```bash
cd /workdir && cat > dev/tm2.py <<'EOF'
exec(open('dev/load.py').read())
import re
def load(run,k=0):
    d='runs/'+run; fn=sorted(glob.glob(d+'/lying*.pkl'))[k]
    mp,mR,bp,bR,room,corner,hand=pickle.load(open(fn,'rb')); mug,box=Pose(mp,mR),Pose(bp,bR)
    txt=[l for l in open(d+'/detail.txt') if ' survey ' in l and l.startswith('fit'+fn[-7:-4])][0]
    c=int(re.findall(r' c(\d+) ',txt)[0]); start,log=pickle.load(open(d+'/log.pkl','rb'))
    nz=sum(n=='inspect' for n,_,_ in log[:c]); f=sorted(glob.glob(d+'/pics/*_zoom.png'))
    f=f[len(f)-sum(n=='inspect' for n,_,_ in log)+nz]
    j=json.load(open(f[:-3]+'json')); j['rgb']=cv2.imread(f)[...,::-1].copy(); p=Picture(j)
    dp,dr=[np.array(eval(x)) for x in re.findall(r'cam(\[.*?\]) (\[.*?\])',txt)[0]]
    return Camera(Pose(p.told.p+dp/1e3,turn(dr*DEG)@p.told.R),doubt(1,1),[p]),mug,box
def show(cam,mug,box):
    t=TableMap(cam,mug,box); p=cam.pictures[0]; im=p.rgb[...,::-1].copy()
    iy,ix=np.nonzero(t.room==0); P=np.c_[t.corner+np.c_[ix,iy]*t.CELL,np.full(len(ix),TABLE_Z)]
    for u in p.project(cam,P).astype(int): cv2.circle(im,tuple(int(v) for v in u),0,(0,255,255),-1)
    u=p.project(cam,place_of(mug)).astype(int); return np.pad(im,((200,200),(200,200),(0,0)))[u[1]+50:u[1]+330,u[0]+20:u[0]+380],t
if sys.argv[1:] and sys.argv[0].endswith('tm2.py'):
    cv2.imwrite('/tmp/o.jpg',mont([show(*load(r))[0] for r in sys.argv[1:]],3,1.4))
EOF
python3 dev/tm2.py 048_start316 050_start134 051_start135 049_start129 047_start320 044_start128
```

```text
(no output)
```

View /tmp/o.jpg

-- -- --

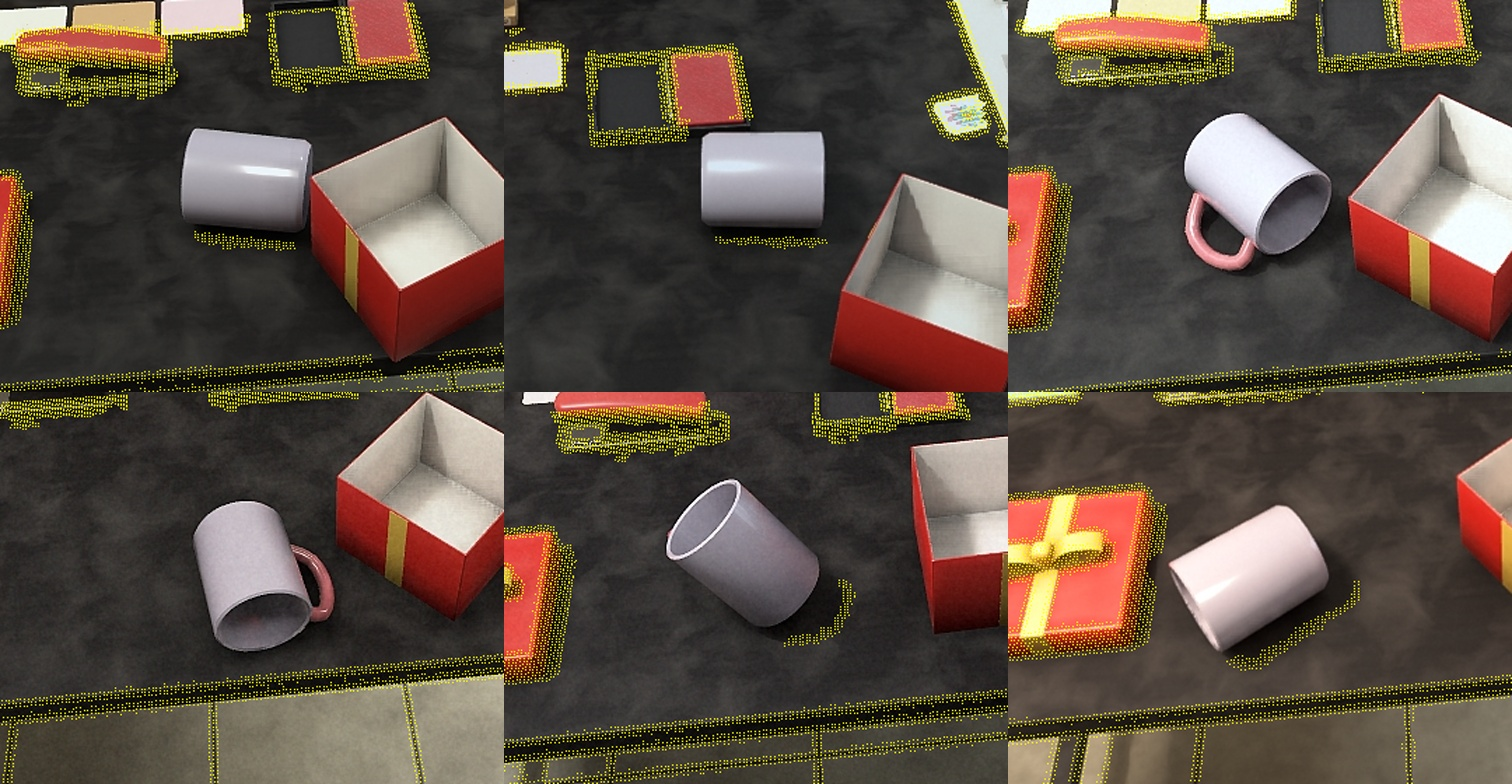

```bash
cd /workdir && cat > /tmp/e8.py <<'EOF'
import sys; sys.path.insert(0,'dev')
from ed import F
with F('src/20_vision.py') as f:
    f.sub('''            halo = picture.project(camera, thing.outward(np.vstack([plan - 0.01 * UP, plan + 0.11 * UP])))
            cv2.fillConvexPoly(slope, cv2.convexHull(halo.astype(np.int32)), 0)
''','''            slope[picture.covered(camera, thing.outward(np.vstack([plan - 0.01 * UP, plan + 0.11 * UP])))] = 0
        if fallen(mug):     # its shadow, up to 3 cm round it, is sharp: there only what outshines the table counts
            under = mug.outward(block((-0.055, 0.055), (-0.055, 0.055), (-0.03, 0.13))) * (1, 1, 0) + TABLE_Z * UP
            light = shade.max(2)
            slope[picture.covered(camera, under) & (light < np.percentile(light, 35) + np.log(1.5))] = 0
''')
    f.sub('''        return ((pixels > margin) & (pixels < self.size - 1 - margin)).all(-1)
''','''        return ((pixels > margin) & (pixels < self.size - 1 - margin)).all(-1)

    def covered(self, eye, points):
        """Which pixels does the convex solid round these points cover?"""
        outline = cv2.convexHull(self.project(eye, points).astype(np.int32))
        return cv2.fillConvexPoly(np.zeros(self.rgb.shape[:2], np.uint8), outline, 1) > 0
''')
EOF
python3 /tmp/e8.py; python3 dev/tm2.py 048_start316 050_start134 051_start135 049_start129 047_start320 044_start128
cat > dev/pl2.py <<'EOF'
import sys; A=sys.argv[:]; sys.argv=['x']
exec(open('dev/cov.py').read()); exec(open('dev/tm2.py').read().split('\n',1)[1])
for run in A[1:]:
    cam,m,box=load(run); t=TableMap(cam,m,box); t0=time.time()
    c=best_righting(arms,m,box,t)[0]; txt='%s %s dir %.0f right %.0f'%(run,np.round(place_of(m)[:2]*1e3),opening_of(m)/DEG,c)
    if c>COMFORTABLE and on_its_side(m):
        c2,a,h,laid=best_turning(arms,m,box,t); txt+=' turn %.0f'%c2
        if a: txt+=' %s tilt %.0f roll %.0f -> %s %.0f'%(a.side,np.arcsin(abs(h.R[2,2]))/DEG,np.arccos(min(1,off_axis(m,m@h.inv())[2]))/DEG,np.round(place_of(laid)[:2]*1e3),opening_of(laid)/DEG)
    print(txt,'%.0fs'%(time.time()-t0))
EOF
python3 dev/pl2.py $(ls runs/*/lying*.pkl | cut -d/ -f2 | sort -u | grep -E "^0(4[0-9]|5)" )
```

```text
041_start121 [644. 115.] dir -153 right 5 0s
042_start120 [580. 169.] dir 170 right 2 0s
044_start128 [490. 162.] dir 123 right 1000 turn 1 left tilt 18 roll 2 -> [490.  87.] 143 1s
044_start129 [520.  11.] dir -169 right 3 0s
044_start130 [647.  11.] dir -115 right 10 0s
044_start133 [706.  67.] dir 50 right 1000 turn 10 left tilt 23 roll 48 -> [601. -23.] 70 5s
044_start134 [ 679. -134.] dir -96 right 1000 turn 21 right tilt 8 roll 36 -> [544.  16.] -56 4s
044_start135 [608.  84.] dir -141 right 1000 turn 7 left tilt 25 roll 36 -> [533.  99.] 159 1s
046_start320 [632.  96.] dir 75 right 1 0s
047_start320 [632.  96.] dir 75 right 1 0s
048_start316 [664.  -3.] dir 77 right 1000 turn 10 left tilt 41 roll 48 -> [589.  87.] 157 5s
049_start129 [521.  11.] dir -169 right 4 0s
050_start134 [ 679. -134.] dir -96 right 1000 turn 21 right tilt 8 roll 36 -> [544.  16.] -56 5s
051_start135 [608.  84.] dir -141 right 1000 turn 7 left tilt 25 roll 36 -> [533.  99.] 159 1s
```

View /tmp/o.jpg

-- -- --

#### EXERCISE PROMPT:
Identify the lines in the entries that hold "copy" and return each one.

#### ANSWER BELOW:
    j=json.load(open(f[:-3]+'json')); j['rgb']=cv2.imread(f)[...,::-1].copy(); p=Picture(j)
    t=TableMap(cam,mug,box); p=cam.pictures[0]; im=p.rgb[...,::-1].copy()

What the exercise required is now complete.